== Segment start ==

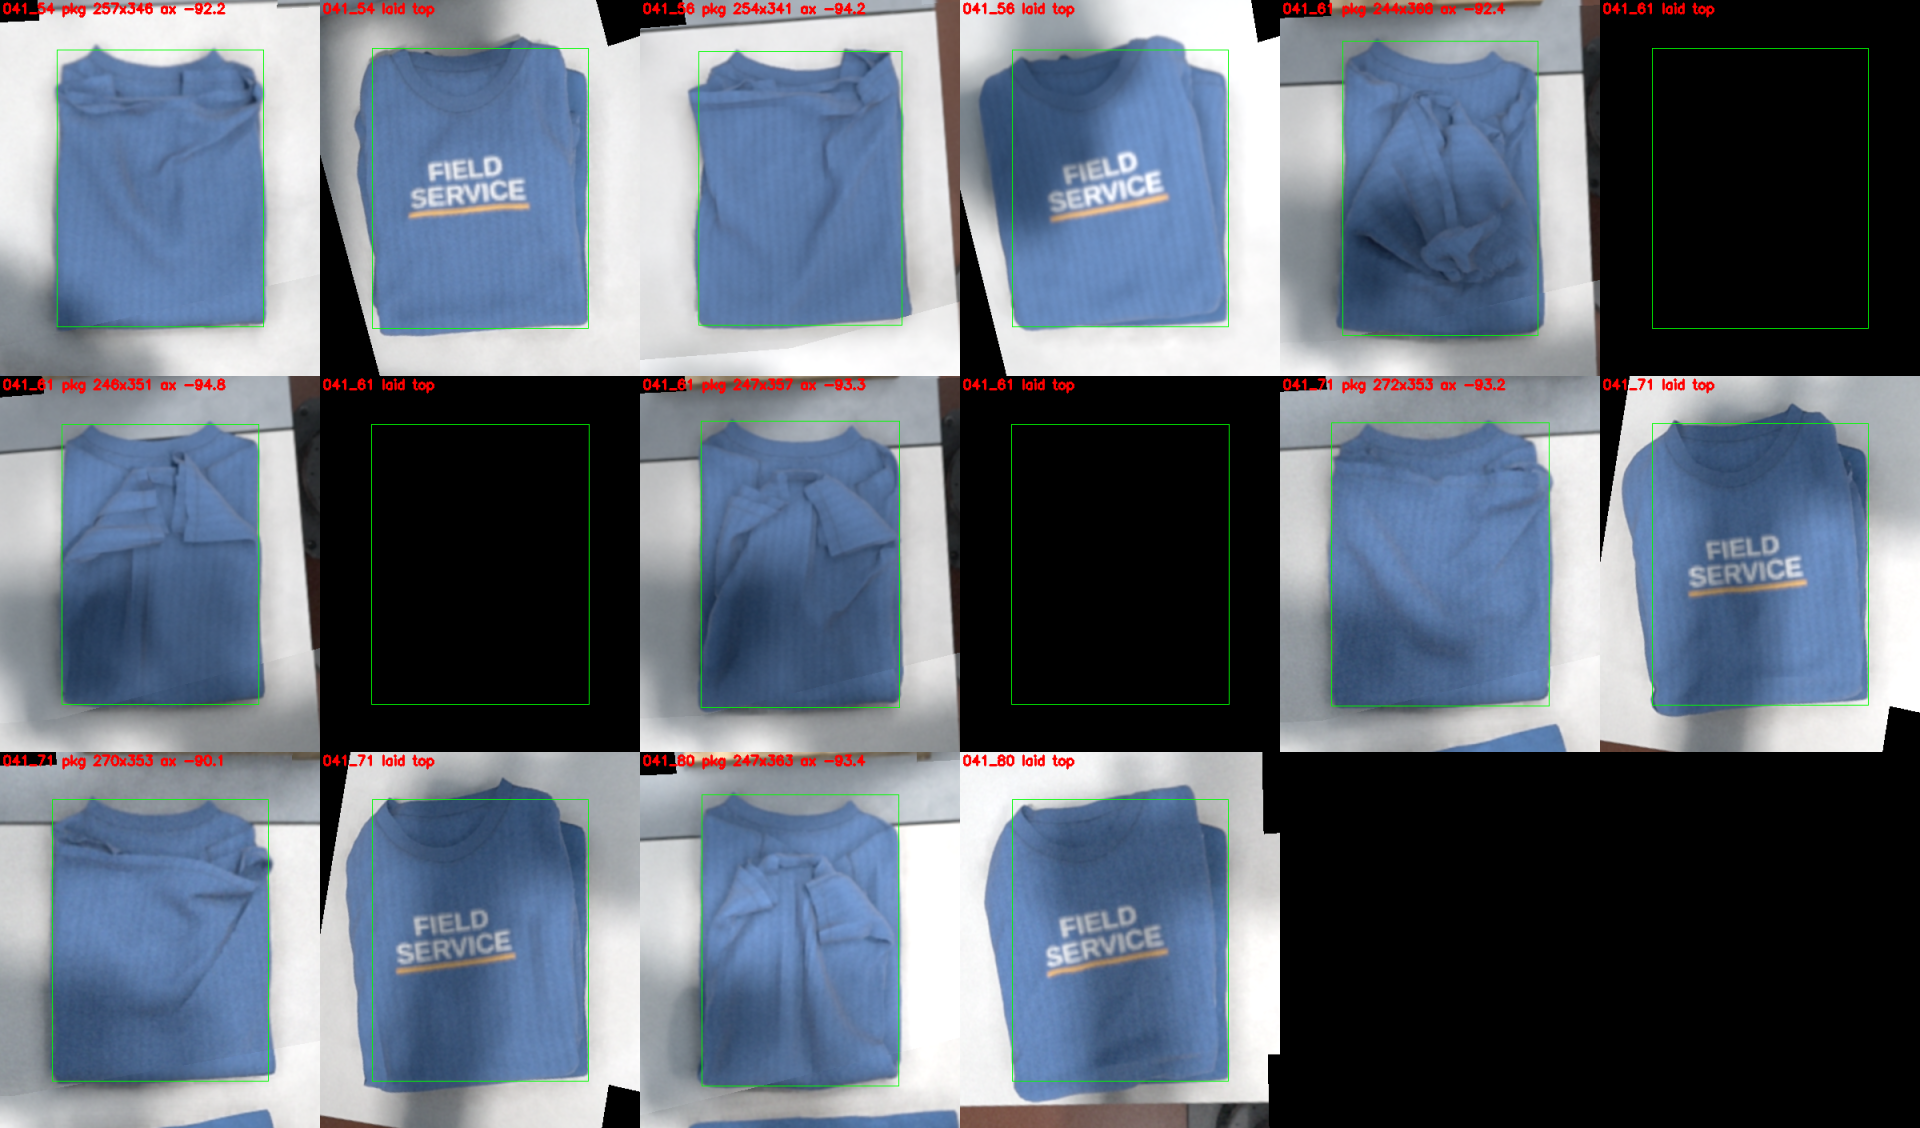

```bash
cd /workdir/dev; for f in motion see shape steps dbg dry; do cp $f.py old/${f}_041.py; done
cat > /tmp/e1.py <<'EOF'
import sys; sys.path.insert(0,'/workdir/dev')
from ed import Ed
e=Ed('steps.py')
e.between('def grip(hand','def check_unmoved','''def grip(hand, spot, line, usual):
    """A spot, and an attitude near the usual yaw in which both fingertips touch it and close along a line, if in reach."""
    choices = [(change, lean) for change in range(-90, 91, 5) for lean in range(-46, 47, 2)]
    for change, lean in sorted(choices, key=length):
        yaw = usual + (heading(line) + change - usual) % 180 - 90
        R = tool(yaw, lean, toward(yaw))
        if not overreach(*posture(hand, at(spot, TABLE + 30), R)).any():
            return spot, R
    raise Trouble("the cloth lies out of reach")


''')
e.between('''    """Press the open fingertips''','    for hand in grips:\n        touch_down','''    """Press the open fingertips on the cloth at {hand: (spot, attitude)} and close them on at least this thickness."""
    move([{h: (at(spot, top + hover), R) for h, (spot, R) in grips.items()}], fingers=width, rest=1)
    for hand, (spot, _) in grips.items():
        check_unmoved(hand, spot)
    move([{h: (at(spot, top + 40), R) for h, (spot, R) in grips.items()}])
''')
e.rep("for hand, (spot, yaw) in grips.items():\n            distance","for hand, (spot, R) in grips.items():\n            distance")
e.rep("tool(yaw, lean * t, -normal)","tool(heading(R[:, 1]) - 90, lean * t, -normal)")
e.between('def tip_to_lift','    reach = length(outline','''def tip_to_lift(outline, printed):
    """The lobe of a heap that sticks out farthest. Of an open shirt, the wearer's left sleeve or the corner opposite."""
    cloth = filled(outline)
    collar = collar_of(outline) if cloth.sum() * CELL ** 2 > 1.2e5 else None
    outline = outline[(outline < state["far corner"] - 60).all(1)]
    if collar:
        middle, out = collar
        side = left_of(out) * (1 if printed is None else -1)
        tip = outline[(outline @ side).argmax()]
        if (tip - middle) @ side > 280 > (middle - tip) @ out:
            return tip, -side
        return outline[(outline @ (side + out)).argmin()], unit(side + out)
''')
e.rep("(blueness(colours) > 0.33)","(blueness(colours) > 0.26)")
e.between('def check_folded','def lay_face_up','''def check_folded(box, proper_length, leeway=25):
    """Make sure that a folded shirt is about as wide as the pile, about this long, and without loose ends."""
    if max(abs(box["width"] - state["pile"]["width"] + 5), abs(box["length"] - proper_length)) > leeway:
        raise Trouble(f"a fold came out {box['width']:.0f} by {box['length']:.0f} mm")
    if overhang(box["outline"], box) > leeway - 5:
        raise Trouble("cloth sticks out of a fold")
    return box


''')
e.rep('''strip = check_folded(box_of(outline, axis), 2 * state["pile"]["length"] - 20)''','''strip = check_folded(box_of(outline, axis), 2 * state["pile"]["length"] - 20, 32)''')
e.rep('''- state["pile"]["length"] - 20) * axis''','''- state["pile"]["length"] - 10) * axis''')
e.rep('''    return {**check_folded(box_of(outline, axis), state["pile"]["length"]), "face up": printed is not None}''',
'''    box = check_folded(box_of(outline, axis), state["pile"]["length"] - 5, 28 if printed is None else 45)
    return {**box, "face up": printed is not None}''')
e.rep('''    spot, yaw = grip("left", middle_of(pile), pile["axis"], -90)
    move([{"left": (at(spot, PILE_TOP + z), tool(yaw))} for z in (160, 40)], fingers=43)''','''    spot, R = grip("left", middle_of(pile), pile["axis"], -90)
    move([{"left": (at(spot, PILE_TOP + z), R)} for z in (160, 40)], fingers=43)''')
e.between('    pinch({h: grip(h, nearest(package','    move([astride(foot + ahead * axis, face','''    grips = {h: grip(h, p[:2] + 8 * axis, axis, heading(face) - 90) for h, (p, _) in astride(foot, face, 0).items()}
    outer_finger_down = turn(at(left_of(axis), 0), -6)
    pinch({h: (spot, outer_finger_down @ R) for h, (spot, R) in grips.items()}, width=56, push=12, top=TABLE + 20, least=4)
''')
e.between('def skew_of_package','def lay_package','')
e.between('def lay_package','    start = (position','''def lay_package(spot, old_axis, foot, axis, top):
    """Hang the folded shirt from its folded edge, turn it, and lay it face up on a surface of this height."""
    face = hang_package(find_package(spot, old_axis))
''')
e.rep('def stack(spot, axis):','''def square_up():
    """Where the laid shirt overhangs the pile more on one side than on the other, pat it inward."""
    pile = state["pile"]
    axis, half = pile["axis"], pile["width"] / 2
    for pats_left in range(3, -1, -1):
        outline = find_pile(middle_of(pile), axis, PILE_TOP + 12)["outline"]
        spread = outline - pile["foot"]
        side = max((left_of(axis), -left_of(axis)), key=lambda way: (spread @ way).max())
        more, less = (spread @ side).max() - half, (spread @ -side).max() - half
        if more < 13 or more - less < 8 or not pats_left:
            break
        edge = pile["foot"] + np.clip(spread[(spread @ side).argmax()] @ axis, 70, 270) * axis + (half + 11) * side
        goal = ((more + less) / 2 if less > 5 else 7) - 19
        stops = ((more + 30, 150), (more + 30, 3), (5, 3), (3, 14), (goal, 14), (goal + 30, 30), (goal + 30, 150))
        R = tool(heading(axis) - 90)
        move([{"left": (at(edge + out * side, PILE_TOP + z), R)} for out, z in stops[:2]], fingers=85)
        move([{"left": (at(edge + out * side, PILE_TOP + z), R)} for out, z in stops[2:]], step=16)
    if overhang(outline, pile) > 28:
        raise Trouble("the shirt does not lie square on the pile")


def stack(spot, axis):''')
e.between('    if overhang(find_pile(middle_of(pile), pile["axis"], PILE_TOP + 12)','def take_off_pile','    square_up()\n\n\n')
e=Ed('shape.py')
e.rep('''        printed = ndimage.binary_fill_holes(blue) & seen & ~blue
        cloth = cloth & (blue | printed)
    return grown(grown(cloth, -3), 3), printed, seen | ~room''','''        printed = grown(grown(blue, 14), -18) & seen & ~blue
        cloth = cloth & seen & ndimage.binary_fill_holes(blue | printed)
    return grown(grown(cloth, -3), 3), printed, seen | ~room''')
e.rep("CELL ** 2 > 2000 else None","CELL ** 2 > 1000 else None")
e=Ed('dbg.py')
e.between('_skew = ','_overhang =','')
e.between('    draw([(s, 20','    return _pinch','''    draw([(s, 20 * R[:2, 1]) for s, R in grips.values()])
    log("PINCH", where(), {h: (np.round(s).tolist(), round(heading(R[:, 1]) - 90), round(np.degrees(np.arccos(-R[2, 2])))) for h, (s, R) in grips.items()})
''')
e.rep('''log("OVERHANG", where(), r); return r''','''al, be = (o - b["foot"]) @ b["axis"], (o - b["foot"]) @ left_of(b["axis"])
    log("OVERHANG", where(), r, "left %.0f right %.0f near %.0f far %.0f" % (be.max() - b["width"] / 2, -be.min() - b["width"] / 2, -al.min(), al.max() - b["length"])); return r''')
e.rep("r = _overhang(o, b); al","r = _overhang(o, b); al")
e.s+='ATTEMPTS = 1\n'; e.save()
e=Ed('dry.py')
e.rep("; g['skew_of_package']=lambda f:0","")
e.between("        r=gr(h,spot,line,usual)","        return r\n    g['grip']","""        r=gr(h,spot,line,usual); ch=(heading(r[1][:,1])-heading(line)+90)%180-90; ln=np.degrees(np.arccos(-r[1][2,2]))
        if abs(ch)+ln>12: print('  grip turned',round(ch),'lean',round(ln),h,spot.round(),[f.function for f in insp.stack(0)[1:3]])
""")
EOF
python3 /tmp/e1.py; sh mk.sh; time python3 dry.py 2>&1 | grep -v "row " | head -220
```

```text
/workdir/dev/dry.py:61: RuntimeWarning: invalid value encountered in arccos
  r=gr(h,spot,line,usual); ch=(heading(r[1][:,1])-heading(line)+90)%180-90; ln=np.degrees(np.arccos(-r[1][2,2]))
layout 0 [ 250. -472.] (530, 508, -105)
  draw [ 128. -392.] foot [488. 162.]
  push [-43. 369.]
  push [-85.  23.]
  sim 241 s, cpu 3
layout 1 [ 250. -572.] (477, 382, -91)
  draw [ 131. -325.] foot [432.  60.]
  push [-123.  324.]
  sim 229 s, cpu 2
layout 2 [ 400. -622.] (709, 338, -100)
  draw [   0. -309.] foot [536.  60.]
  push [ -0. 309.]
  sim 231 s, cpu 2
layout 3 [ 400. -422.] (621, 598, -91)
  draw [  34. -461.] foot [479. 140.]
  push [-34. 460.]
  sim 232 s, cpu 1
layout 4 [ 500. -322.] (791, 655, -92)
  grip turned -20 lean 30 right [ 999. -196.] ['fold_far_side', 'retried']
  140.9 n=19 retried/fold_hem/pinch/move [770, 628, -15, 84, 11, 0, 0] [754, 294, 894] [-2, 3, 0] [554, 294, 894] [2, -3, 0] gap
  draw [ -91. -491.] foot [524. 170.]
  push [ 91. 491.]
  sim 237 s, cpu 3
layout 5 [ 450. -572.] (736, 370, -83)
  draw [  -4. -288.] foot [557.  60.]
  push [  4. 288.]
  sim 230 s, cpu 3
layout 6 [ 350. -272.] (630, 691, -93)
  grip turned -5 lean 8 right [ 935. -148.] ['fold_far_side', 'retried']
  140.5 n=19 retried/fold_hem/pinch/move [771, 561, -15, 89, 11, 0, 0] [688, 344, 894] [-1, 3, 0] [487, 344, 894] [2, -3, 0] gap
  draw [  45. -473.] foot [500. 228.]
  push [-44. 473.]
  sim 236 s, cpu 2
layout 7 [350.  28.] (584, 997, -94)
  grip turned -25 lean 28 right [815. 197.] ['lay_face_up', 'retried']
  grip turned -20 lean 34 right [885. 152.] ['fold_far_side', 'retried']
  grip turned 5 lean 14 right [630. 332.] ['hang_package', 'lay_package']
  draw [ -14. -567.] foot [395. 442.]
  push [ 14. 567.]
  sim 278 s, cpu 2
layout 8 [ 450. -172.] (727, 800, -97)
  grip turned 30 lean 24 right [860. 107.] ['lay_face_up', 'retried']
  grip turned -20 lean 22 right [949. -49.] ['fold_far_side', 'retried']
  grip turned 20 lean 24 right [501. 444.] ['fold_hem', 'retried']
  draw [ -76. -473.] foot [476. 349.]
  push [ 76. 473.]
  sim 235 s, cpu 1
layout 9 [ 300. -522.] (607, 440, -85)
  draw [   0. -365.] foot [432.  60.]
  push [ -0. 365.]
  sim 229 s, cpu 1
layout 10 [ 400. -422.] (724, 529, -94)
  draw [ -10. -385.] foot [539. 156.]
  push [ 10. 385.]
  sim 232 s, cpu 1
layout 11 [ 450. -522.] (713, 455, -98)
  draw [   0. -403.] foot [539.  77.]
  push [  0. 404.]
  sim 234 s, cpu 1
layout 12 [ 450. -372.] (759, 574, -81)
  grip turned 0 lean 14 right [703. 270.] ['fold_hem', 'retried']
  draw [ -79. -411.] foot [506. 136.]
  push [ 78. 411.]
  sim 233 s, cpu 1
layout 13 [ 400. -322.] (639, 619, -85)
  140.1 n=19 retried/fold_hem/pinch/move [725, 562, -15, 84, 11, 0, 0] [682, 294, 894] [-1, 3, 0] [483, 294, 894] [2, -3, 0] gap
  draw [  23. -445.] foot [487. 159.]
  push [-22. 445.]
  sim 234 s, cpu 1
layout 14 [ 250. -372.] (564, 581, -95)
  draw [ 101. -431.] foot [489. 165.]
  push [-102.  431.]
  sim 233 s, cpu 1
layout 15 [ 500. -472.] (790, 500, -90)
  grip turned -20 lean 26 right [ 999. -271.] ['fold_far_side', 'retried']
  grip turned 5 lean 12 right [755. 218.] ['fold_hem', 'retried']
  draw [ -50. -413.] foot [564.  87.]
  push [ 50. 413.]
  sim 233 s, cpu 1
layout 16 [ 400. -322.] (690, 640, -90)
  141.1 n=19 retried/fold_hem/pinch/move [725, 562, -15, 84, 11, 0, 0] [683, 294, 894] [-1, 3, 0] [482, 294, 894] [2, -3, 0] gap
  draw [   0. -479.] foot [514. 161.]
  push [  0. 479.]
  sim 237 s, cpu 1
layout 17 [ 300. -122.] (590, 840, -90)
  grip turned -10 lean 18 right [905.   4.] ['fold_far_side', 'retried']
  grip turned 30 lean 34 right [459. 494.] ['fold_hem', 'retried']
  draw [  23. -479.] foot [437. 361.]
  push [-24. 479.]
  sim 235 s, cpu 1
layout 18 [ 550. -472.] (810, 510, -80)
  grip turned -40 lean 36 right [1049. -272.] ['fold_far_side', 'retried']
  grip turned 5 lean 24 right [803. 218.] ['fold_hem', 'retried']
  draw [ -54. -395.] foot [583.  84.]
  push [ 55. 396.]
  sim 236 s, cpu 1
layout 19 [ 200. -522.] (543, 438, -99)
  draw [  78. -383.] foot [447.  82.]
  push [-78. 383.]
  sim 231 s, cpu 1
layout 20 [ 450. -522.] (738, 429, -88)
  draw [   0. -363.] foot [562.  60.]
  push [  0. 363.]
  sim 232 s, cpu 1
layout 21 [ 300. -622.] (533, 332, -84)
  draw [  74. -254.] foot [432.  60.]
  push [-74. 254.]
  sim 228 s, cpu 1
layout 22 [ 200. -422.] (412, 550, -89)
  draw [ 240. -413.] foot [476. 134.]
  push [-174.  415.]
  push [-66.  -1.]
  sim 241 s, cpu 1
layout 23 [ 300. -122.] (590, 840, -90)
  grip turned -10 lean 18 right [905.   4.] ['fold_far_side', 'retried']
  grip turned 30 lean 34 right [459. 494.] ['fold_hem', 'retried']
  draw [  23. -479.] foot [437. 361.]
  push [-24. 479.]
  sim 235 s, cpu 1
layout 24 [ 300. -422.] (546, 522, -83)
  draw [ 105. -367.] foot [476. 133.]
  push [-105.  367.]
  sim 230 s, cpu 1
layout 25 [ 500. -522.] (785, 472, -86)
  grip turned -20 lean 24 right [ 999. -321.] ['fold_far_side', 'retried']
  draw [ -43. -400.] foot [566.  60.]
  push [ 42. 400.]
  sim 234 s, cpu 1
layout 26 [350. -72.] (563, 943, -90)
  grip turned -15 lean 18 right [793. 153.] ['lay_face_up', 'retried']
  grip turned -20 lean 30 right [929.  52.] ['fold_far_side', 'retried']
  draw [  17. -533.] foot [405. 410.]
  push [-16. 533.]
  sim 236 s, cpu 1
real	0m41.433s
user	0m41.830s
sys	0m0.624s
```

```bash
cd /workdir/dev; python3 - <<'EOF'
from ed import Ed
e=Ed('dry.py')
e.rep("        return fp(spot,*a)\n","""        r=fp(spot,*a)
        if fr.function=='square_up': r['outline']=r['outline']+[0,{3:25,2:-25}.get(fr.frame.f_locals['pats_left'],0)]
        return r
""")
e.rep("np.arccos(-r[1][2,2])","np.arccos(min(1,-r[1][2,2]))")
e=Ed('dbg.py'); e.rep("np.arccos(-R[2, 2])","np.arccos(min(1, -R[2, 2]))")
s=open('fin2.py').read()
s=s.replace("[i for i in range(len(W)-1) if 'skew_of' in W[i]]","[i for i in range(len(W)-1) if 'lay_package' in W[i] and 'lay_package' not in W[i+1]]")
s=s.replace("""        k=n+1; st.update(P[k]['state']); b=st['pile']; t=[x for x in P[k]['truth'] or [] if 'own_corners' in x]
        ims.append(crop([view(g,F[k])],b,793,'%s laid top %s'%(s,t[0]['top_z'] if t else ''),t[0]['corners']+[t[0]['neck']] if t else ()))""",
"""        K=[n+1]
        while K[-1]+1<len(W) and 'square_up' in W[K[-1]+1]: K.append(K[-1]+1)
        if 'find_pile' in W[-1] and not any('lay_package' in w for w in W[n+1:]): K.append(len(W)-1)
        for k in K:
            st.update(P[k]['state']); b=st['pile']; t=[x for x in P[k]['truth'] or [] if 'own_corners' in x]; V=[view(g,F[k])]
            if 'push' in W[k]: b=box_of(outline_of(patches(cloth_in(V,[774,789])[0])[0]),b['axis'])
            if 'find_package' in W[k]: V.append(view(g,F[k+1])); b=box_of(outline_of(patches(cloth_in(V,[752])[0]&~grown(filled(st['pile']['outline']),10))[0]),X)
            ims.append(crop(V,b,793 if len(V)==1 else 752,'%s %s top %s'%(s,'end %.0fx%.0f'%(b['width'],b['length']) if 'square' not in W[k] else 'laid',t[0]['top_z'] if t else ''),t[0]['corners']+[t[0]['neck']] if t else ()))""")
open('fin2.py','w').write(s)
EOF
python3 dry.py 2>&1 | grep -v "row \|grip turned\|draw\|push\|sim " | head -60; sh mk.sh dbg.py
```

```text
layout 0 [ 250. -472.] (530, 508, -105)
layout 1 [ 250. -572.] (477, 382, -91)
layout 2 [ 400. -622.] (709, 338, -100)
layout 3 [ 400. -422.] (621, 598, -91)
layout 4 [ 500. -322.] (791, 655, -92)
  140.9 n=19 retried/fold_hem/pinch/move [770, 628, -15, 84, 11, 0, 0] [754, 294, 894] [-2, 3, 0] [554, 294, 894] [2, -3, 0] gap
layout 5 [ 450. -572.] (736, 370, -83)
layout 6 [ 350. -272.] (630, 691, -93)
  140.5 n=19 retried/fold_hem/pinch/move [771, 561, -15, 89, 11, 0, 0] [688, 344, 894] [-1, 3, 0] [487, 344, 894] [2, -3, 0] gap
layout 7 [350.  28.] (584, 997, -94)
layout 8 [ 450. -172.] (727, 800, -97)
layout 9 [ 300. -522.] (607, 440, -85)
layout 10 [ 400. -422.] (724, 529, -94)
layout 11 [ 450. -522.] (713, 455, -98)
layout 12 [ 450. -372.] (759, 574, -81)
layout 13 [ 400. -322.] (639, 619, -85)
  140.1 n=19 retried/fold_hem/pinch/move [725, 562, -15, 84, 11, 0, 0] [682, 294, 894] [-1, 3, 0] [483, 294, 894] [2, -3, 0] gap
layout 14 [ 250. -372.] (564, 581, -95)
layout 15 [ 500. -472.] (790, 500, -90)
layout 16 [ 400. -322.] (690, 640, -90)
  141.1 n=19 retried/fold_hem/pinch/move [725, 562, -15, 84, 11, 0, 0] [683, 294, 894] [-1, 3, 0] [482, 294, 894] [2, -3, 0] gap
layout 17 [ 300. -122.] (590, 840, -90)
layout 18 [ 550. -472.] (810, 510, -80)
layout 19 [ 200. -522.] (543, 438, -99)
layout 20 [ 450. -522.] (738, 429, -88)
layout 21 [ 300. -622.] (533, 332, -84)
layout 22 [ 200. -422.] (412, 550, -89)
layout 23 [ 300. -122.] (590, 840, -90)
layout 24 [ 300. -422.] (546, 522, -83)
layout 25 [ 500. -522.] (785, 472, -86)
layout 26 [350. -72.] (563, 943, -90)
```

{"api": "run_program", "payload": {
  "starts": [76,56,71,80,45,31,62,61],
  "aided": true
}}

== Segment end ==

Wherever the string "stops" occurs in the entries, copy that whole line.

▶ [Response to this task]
        stops = ((more + 30, 150), (more + 30, 3), (5, 3), (3, 14), (goal, 14), (goal + 30, 30), (goal + 30, 150))
        move([{"left": (at(edge + out * side, PILE_TOP + z), R)} for out, z in stops[:2]], fingers=85)
        move([{"left": (at(edge + out * side, PILE_TOP + z), R)} for out, z in stops[2:]], step=16)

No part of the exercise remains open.